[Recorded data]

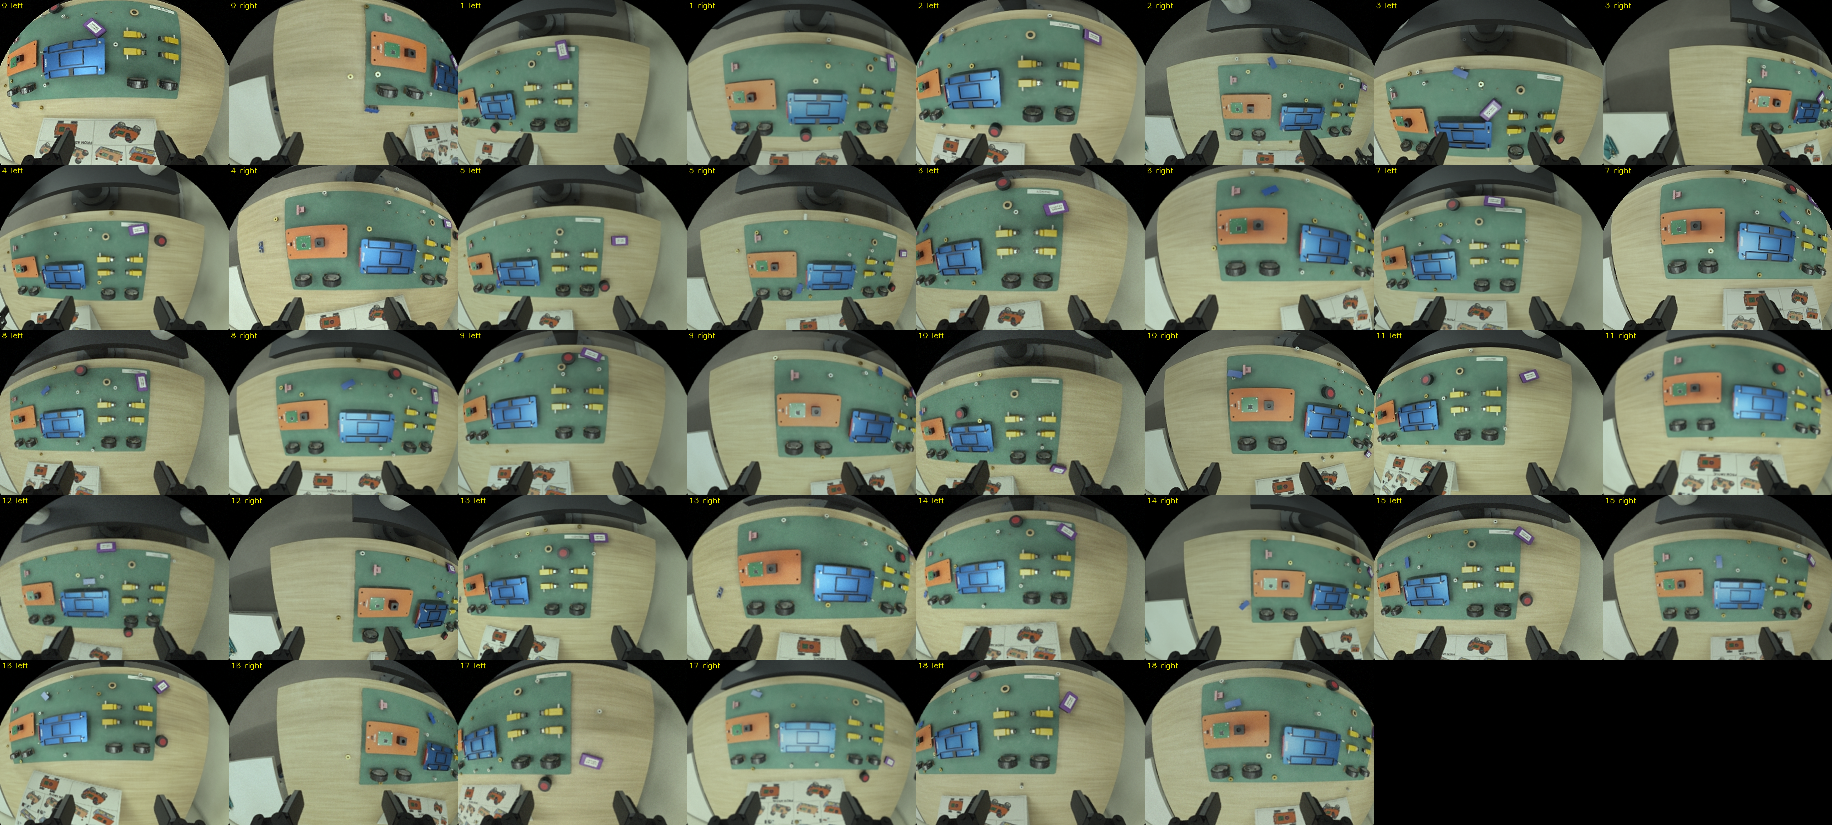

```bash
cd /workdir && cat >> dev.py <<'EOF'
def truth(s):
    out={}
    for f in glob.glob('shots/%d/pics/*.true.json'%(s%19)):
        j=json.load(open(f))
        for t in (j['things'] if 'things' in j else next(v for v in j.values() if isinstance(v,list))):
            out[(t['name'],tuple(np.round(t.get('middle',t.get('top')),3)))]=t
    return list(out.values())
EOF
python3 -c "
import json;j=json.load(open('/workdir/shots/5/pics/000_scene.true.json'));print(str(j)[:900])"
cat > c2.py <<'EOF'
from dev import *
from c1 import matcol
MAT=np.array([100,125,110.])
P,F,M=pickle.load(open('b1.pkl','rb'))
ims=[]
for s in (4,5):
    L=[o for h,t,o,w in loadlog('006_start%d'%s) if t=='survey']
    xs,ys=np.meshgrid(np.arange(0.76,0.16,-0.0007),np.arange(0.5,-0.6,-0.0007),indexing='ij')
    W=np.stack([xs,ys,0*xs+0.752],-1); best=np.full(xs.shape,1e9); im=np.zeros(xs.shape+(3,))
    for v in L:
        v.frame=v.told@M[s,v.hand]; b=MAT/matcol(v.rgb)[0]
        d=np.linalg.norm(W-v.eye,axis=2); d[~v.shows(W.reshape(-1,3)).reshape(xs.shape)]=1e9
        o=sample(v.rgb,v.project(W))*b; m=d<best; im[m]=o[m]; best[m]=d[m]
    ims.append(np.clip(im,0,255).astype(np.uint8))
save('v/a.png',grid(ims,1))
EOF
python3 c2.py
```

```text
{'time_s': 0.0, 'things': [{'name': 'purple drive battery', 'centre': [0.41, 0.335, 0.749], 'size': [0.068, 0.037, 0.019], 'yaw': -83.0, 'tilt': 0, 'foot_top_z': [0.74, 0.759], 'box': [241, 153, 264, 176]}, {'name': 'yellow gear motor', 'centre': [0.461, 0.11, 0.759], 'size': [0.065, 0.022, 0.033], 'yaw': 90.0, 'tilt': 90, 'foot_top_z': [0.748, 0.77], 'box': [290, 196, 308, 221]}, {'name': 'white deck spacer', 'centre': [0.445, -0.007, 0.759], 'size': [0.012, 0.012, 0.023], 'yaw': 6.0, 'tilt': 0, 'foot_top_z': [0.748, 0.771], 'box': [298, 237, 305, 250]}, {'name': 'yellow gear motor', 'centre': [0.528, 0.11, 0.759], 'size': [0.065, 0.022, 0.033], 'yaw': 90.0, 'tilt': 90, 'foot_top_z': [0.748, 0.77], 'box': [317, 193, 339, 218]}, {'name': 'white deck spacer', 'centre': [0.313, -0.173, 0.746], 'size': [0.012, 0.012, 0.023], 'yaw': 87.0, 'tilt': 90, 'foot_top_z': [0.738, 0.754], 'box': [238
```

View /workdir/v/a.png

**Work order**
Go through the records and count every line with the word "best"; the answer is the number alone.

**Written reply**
2